Happy Hanukkah! חג אורים שמח
November 26, 2010
Very soon, at the beginning of December, Jewish people around the world will be celebrating the holiday of Hanukkah. Candles, Hanukiyot (Hanukkah Menorahs / Hanukkah lamps), doughnuts and dreidels (spinning tops) are being sold everywhere in Israel.
November 8, 2010
Nuphar lutea or Yellow water-lily is a genus of aquatic plants. It grows in ponds and slow-moving rivers, native to Eurasia and North America, but can be also found here in Israel. Nuphar blooms in spring and early summer.
October 13, 2010
A new baby was born to the family of mice-lovers, our friends I already made a 3D quilled mouse for.

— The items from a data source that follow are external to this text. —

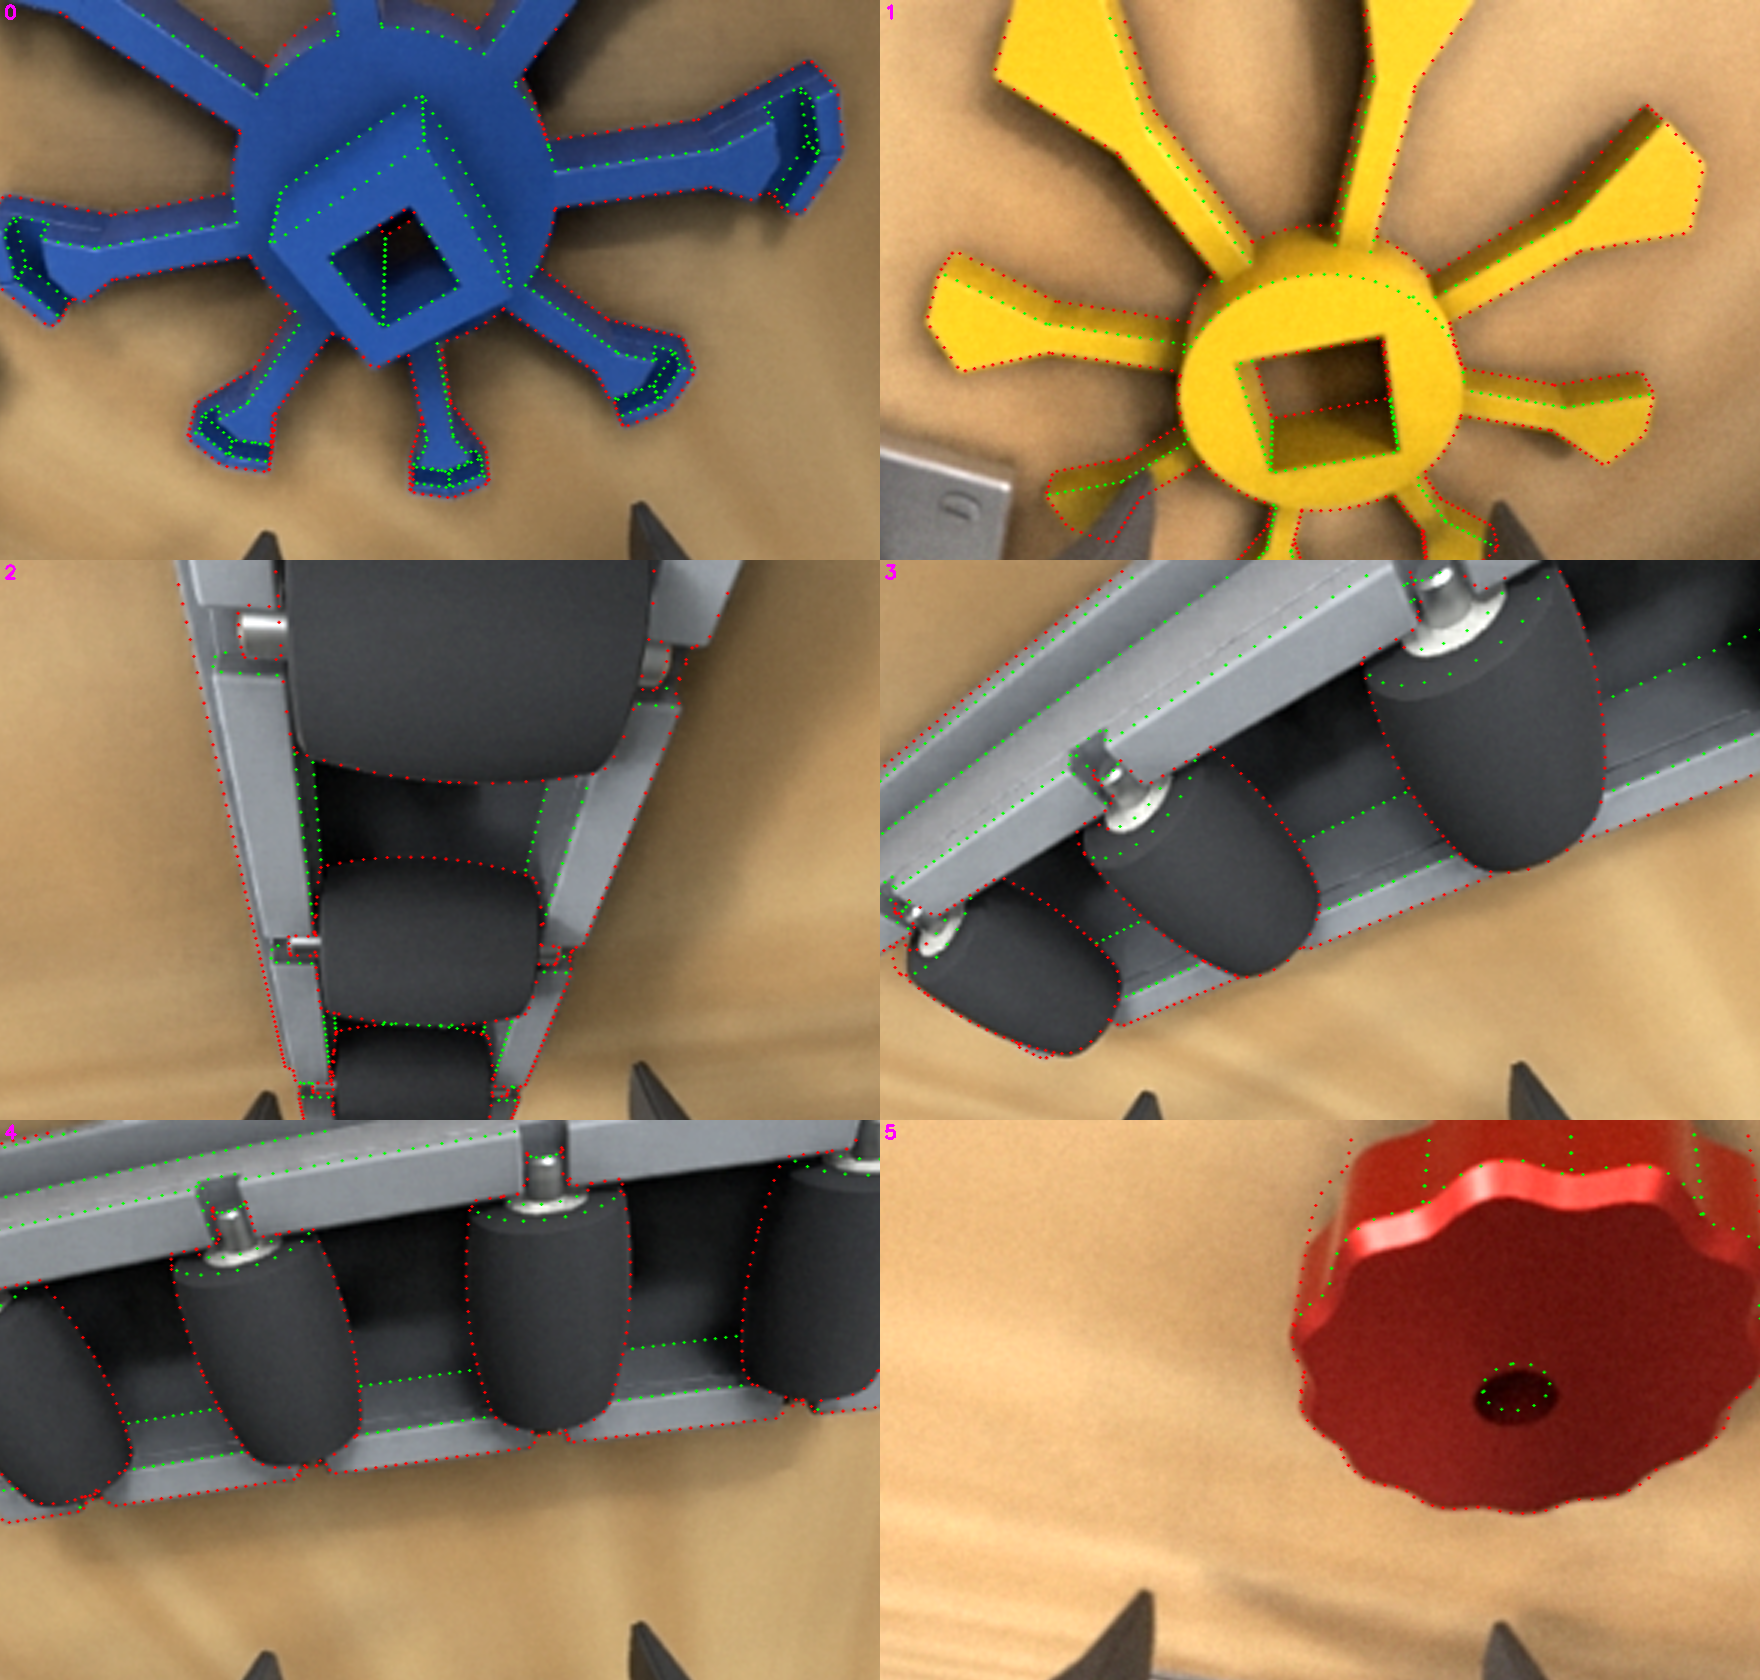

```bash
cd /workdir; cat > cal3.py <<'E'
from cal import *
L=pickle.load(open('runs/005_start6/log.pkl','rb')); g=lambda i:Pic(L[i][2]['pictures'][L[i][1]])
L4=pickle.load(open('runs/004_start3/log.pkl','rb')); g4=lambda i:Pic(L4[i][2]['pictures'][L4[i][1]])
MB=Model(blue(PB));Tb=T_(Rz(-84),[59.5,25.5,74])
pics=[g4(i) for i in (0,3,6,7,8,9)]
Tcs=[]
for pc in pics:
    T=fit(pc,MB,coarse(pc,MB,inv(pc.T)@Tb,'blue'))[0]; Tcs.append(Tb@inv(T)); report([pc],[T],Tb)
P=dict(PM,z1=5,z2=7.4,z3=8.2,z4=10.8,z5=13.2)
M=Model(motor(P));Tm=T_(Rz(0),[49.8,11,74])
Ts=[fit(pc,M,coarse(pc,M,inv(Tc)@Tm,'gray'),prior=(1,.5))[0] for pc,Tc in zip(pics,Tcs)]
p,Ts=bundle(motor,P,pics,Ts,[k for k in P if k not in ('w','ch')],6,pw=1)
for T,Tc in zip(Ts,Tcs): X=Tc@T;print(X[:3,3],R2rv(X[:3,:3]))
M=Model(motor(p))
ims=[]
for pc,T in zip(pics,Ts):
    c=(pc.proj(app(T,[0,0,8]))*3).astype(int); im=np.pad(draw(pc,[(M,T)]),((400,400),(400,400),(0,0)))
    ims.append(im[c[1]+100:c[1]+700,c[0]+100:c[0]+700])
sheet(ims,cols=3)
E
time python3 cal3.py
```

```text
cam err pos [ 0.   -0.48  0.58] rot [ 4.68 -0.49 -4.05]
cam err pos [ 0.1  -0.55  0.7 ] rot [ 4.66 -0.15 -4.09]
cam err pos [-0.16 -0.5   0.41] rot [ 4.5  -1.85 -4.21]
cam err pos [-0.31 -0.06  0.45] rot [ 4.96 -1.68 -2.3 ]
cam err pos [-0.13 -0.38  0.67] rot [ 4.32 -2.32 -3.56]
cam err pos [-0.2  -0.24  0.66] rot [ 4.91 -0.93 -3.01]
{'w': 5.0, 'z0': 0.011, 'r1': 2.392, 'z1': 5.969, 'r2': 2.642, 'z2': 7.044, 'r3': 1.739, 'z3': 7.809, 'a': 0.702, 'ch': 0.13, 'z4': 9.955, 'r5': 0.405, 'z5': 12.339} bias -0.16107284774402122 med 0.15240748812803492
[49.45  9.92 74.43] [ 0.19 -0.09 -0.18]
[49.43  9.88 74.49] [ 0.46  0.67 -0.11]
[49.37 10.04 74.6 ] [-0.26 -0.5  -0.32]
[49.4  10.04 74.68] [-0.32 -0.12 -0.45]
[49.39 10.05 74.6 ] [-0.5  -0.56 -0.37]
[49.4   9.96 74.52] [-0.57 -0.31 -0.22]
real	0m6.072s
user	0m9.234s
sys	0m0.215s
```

First I wanted to quill a traditional baby carriage or cradle for them on this special occasion, but on second thought found a better idea — a family of mice with a newborn baby mouse. Look how this loving couple have their tails interwoven and how tenderly they are holding their baby :) The father looks so proud!
October 1, 2010
I've been creating three-dimensional quilling recently. This is one of my new miniatures — a quilled tea set and a cupcake with cherry. The set includes a tiny teapot, cup, and saucer. I often saw similar designs on the Internet, but had never thought of making one myself. However, the idea came in handy when I needed to make a gift. I knew it had to be something other than flowers, and a decorative tea set seemed to fit the bill perfectly. I quilled also a cupcake to make the whole set more lively.
September 22, 2010
The praying mantis is an amazing insect who has been always fascinating me. Some time ago I was visiting Tikotin Museum of Japanese Art in Haifa when I saw a beautiful box decorated with an image of two praying mantises. The full title reads "Stationery box (Suzuri Bako), 18th c. Flowers and two praying-mantises. Lacquered wood. Design in gold hiramaki-e and mother-of-pearl inlay. Tikotin collection". This experience has become the catalyst for my decision to make a quilled praying mantis.
September 6, 2010
August 19, 2010
August 17, 2010
I created this simple quilled card for our neighbors' new baby girl, who was born a couple of weeks ago. I immediately decided that it should feature a baby cradle, but some other element, preferably a toy, was still missing. My husband suggested a teddy bear, and it seemed exactly what I needed. White card stock was used for the base, tiny pink punch flowers, and 1/8" (3 mm) quilling strips. Size: 4 1/2 x 4 1/4 inches (11.5 x 10.8 cm).
August 10, 2010
This time I'd like to show a simple piece, which is a tiny bouquet of quilled flowers — roses, daisies and fronds. Stems of the roses were made of pieces of wire wrapped in dark green paper, the same paper was used also for the miniature leaves. For the stem of each daisy I used two pieces of 1/16-inch wide (1.5 mm) paper strips glued together lengthwise. The leaves and fronds were made using narrow 1/16-inch wide strips, too. The vase was easy to make by employing the basic techniques of three-dimensional quilling. I put a small piece of polystyrene foam into the vase so that to thrust the roses into it. Some of the leaves and fronds are attached directly to the vase. Size from the bottom to the top edge of the roses is about 2 1/2 inches (6 cm). In the photo the bouquet is seen compared to a Plumeria flower.
July 31, 2010
I started making this flower basket last winter. Since it turned out extremely time-consuming, I had to make a break at some point, then resumed working on it, and eventually got enough time to finish it. For this project I used hand-cut 1/8-inch wide (3 mm) paper strips. The basket is made of white strips with gilded edges created using a metallic gold marker.
July 15, 2010
Let me introduce to you a new character in my collection of three-dimensional quilled miniatures. This is a princess in a fancy dress. It's hard to call this miniature a masterpiece, but my girls love playing with her, and this is most rewarding to me. The lower part is made up of two layers: the base is a quilled bell (beehive) of 1/8" strips decorated with "eyes" and tight coils; on top of it there's another layer, which consists of wheatear shapes created using 1/16"-wide paper strips. The crown is decorated with tiny rhinestones, as well as the pendant. The book is made of small colored paper sheets, about 3/16 x 3/16 inches each (5 x 5 mm). I decided not to create facial features this time. Height: approx. 3 inches (7.5 cm).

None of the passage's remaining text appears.